It may not be that simple. The virus is clearly circulating and may be present asymptomatically in vaccinated individuals who can transmit it.
http://www.ncbi.nlm.nih.gov/pubmed/9700638
Those who are fully vaccinated should benefit from a subclinical infection due to a boost to their immune system.
Although viral transmission between protected individuals has never been directly demonstrated, the data describe a population in which protected but infectious persons could potentially be of epidemiological importance.
If one doesn't see transmitted cases or clinical disease, then effective protection has been achieved. If lack of natural boosting was a significant issue with measles, we would have already seen lots of cases in people born before 1957.
None of those abstracts describes clinical infection or transmission. They simply describe antibody spikes after exposure.
There are several issues here. One, it's not unusual for antibodies to spike when an immune person is exposed to an organism. That's how the immune system prevents you from getting sick.
Two, with some organisms waning immunity is a problem and with others it is not. There's a lot of work going on now to determine if natural boosting (being exposed to cases) plays a role in preventing shingles after chicken pox infection. And it isn't clear why, (waning immunity, vaccine failure or new strains), people who've had 2 doses of MMR are getting mumps in some outbreaks.

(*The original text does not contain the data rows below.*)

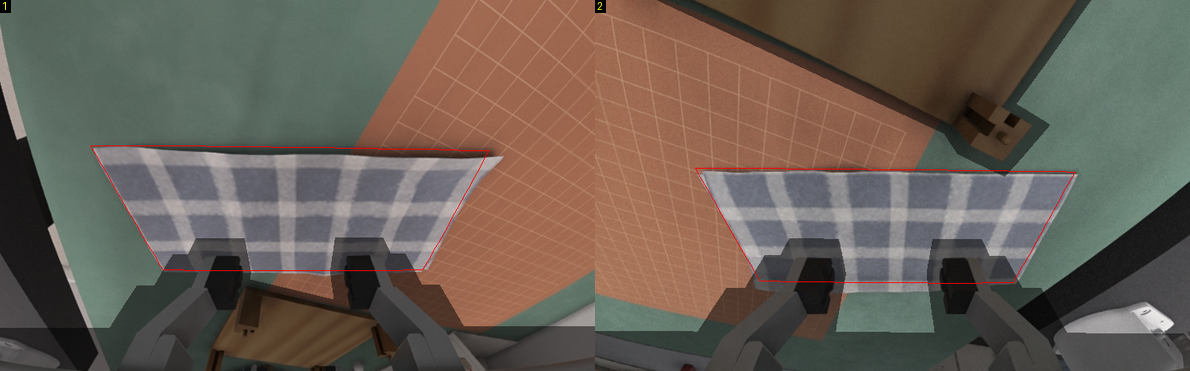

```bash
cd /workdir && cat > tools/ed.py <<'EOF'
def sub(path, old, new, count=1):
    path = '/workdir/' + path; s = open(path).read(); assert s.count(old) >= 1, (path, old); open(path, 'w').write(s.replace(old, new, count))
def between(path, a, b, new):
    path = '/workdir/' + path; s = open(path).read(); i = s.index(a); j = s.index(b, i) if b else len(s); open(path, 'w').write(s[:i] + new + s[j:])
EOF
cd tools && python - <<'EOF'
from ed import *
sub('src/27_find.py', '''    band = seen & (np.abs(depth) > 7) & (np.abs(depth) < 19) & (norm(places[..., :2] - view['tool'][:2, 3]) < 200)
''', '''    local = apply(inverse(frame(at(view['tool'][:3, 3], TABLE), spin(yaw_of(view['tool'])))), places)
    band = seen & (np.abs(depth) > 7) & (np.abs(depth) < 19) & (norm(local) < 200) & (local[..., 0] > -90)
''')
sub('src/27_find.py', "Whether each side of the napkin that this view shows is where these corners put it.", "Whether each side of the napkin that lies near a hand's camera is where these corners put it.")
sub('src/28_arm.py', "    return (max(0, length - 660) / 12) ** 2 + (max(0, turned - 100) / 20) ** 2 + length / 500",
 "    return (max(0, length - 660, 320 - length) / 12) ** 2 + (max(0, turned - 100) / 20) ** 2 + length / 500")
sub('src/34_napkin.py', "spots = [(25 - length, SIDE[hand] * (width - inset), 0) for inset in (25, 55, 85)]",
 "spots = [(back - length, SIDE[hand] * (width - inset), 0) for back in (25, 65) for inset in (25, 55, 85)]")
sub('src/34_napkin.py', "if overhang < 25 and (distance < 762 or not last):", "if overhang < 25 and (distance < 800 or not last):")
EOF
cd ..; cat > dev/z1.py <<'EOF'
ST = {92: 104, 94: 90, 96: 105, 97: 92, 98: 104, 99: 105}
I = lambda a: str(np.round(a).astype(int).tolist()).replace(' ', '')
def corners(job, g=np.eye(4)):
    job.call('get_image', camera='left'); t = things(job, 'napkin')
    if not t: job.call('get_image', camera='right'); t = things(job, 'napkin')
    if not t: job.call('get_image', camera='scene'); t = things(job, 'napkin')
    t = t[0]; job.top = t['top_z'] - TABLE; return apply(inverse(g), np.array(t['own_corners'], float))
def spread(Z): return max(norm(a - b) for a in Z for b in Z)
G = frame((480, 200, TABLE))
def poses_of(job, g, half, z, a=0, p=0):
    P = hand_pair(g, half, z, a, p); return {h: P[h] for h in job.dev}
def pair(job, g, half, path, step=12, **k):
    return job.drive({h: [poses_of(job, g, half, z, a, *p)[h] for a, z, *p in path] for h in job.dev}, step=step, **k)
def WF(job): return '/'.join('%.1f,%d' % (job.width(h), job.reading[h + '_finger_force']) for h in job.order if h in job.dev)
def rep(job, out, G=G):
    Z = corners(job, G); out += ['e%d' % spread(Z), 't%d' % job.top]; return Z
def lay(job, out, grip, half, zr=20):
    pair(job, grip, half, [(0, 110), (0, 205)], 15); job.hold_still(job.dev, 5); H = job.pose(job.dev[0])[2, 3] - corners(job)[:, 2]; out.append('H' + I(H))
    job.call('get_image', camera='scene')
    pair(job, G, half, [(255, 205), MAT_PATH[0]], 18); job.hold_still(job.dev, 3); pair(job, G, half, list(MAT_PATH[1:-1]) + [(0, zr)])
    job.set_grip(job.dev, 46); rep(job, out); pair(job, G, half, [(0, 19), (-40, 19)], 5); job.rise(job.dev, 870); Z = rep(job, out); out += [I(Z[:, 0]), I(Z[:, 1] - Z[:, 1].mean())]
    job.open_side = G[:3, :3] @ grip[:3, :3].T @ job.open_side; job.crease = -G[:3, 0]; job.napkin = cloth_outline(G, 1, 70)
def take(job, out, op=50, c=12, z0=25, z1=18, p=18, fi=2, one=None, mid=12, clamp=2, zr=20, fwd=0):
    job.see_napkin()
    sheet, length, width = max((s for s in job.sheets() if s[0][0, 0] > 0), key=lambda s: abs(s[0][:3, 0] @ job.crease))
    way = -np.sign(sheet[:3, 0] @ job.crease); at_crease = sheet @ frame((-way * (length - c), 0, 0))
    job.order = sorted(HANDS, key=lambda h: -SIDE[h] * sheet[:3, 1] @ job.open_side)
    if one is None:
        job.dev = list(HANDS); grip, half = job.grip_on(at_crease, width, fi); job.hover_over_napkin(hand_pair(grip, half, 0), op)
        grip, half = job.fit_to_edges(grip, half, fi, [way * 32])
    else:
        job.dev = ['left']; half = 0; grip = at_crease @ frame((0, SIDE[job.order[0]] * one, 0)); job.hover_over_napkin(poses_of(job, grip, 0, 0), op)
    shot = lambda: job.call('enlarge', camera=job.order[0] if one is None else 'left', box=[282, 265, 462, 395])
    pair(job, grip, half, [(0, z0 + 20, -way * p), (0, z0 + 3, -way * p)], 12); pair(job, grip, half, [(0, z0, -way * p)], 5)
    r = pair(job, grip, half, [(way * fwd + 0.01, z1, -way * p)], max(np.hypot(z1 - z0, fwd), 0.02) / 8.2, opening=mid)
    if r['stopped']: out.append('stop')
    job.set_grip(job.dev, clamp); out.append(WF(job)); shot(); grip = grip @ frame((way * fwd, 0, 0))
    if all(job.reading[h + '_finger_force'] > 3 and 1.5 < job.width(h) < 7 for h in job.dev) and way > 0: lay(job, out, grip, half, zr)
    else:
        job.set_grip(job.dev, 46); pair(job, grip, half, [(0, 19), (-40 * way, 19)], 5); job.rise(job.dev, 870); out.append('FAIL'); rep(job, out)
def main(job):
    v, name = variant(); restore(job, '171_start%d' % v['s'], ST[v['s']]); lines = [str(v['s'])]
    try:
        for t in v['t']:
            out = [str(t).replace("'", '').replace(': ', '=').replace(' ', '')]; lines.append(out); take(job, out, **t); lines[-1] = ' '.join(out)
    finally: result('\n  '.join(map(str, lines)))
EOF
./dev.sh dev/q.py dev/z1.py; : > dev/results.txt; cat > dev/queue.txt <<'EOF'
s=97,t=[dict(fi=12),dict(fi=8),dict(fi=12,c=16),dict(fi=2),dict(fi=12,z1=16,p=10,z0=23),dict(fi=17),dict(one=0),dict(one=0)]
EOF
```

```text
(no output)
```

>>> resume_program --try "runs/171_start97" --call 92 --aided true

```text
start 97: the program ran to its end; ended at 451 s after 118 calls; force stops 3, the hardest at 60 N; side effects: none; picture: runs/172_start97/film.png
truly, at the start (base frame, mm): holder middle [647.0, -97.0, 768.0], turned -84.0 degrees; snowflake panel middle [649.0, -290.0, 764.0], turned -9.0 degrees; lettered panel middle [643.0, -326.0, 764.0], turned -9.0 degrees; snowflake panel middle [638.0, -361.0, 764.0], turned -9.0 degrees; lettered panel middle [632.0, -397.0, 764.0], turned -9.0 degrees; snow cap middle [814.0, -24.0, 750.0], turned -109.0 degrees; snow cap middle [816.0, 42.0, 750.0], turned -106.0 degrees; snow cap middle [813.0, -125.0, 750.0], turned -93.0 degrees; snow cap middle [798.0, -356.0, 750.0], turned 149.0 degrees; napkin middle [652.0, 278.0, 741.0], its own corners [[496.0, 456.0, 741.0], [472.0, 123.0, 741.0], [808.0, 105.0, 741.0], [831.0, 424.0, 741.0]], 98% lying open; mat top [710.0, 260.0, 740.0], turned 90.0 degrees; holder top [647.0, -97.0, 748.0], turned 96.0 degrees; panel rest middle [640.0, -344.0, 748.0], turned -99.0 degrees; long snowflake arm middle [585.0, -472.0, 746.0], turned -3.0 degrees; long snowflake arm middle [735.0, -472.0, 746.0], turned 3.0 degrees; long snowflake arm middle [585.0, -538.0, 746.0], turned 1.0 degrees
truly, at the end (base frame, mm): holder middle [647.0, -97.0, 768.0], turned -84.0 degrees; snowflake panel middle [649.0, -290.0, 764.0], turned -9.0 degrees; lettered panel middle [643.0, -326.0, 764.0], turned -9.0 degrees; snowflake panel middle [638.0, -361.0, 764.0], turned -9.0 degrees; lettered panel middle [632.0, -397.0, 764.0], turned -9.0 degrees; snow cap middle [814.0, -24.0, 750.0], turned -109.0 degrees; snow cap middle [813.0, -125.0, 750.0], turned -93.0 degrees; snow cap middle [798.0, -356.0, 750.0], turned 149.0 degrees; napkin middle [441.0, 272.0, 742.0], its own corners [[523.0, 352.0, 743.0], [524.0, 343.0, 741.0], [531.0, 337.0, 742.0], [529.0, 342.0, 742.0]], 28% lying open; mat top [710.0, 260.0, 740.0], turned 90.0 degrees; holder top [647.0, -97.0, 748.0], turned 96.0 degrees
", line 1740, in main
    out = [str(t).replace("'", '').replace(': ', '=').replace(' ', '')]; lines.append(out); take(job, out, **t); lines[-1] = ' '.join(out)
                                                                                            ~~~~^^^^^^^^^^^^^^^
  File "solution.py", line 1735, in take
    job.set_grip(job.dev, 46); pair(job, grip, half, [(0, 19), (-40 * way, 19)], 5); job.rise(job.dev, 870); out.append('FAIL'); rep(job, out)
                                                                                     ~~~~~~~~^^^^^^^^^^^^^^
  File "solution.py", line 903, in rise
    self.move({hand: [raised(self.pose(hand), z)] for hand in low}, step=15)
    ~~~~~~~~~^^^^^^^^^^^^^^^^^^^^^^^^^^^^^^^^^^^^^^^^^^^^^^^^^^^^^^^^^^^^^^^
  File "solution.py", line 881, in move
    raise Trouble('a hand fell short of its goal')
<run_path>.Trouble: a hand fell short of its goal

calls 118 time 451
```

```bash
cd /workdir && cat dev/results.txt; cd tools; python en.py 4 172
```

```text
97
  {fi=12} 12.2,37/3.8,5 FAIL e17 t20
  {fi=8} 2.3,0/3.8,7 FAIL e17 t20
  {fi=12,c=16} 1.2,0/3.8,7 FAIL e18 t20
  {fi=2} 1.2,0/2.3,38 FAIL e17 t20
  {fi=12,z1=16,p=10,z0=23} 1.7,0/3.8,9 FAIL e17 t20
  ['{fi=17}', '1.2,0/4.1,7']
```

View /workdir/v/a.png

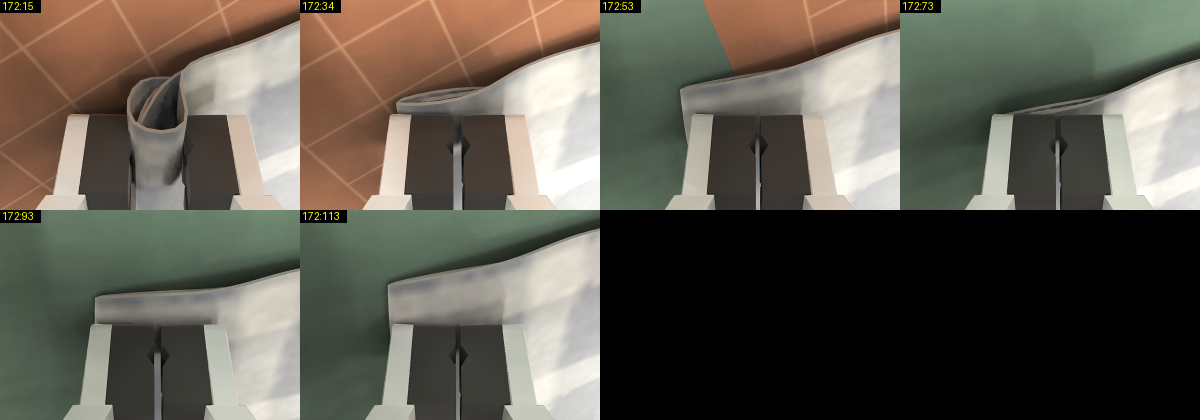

Three, in some cases, infection occurs but no disease. Hepatitis B vaccine does not require boosters at this point even when antibodies become undetectable if they were detectable in the past. Vaccinated people occasionally turn up with core antibodies proving infection occurred but after 30+ years these vaccinated people are not being found with any active infection.
Four, there are a lot of infections where the antibodies simply are not protective. That's why HIV and hep C have no vaccine yet.
Five, vaccines and past infection don't always protect against new strains. There actually is a rare strain of hep b that the vaccine does not protect against. A unique strain of measles could turn up though I'm not aware one has been found.
And finally, as I mentioned, an individual's immune competency can always be the problem rather than not having antibodies against a pathogen.
If failure to naturally boost measles immunity is going to be a significant problem, we will begin to see more cases in people over 55 as vaccine levels fall below the threshold for herd immunity in more populations. I'm not aware we've seen it yet. But the more actual measles cases that occur, then those more rare infections begin to show up. The bottom line, we still don't need people over 55 to run out and get MMR boosters.